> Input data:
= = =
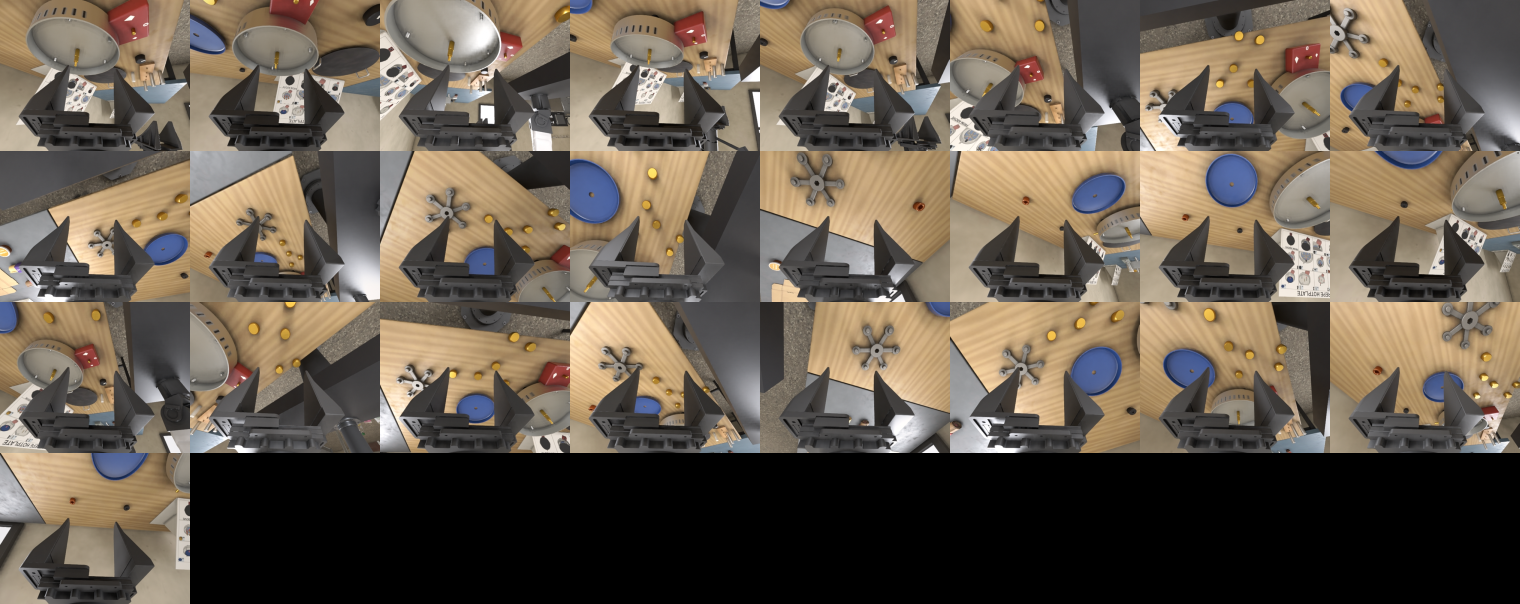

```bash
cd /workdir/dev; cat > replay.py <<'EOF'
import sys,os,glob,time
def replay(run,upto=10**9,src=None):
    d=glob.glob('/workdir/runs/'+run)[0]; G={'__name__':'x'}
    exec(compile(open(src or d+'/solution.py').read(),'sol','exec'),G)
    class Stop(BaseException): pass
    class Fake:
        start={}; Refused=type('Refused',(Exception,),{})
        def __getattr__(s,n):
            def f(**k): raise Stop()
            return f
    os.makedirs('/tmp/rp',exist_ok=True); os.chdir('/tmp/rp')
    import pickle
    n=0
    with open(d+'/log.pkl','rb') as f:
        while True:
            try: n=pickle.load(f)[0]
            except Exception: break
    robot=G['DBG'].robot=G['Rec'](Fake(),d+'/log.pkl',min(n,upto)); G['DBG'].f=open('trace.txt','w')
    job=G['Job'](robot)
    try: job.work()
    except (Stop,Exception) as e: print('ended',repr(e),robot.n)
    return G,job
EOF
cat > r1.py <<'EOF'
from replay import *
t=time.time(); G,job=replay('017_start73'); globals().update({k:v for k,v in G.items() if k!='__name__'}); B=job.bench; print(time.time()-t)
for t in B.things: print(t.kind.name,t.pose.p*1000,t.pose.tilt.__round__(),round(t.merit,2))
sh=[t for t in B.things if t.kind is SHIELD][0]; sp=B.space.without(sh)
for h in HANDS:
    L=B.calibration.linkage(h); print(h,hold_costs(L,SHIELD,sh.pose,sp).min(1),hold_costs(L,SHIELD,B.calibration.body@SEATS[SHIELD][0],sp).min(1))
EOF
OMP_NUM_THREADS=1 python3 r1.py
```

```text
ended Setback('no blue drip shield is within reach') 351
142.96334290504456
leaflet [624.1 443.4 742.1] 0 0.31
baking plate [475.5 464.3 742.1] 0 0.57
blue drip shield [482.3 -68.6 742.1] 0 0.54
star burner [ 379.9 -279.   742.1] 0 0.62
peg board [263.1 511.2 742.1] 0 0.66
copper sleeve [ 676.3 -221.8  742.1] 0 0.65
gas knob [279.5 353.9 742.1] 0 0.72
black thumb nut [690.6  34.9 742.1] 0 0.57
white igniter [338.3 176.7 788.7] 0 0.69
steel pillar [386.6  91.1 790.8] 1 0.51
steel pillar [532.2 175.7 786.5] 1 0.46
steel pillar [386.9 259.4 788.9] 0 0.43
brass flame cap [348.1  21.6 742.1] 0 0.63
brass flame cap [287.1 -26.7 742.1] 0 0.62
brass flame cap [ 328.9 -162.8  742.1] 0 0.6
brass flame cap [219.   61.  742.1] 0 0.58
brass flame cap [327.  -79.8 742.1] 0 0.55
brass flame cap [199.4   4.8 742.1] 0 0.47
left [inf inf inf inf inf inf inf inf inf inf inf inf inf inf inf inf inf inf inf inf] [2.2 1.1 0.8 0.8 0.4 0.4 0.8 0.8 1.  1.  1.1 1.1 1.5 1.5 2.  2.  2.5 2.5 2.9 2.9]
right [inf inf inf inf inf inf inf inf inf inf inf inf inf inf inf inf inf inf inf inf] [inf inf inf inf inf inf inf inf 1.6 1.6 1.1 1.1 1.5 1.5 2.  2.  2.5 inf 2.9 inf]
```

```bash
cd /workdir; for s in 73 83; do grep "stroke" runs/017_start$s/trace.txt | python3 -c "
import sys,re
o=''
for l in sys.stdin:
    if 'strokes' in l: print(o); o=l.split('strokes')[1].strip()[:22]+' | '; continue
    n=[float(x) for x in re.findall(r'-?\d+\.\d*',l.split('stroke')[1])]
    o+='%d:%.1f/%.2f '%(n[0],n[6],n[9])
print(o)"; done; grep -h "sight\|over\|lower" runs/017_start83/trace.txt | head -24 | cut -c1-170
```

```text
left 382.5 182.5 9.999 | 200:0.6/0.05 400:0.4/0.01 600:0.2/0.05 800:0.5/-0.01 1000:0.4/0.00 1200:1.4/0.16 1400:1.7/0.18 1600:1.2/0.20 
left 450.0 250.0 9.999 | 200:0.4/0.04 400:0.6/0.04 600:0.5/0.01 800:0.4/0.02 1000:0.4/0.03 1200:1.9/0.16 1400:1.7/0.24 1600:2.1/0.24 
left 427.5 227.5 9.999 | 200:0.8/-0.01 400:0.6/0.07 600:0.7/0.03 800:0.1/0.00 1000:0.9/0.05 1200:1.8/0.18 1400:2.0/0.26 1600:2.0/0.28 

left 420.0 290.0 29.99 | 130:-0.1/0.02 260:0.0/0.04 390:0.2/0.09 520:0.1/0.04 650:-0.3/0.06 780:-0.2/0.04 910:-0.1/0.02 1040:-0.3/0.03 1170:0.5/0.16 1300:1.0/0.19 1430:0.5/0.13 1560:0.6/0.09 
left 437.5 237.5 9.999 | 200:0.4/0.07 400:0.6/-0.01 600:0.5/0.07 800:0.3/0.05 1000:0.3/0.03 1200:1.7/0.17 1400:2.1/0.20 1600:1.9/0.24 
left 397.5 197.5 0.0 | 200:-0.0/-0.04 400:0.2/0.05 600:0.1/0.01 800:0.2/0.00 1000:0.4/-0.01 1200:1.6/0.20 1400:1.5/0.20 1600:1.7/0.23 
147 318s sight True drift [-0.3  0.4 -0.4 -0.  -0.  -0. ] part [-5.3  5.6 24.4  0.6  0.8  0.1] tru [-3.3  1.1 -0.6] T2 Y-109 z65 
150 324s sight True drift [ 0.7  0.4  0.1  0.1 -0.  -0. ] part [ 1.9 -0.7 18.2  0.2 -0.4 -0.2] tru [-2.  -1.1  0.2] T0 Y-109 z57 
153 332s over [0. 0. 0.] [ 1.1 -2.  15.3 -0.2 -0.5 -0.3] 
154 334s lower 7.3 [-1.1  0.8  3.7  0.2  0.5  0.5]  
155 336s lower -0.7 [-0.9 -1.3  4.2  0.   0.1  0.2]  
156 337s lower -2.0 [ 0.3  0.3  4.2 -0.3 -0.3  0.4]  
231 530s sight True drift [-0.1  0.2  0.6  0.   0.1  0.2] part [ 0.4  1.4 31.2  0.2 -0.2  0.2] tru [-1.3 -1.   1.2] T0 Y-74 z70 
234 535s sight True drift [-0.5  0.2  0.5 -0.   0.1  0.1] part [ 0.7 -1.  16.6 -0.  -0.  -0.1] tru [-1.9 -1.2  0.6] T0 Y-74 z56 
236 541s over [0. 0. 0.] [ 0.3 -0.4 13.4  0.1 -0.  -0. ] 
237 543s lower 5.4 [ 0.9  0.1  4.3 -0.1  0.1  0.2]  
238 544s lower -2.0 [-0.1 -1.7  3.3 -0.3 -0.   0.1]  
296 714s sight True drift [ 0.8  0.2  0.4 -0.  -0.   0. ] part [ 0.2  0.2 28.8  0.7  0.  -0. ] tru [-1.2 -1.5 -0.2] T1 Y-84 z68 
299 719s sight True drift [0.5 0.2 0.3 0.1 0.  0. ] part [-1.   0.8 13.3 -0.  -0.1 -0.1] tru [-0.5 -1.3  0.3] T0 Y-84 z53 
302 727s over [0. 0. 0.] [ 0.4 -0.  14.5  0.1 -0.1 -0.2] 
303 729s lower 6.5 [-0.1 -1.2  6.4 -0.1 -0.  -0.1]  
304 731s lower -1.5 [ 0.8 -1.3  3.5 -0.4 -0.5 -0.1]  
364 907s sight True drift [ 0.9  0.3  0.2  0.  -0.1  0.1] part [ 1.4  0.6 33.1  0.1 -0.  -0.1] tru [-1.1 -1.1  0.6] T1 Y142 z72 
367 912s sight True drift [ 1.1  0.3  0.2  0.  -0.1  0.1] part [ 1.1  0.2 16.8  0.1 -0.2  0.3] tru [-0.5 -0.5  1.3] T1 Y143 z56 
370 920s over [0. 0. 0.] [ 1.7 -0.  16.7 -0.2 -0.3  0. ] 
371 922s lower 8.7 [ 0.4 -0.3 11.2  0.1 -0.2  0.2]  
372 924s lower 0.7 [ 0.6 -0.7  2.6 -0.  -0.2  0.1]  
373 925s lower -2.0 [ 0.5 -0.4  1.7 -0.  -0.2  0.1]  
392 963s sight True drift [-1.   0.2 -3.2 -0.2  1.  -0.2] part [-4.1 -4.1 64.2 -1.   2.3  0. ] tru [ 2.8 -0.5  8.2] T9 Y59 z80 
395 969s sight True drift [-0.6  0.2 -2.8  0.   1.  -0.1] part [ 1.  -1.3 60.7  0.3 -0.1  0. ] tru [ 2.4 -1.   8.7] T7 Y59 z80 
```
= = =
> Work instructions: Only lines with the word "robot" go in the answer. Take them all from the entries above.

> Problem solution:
    robot=G['DBG'].robot=G['Rec'](Fake(),d+'/log.pkl',min(n,upto)); G['DBG'].f=open('trace.txt','w')
    job=G['Job'](robot)
    except (Stop,Exception) as e: print('ended',repr(e),robot.n)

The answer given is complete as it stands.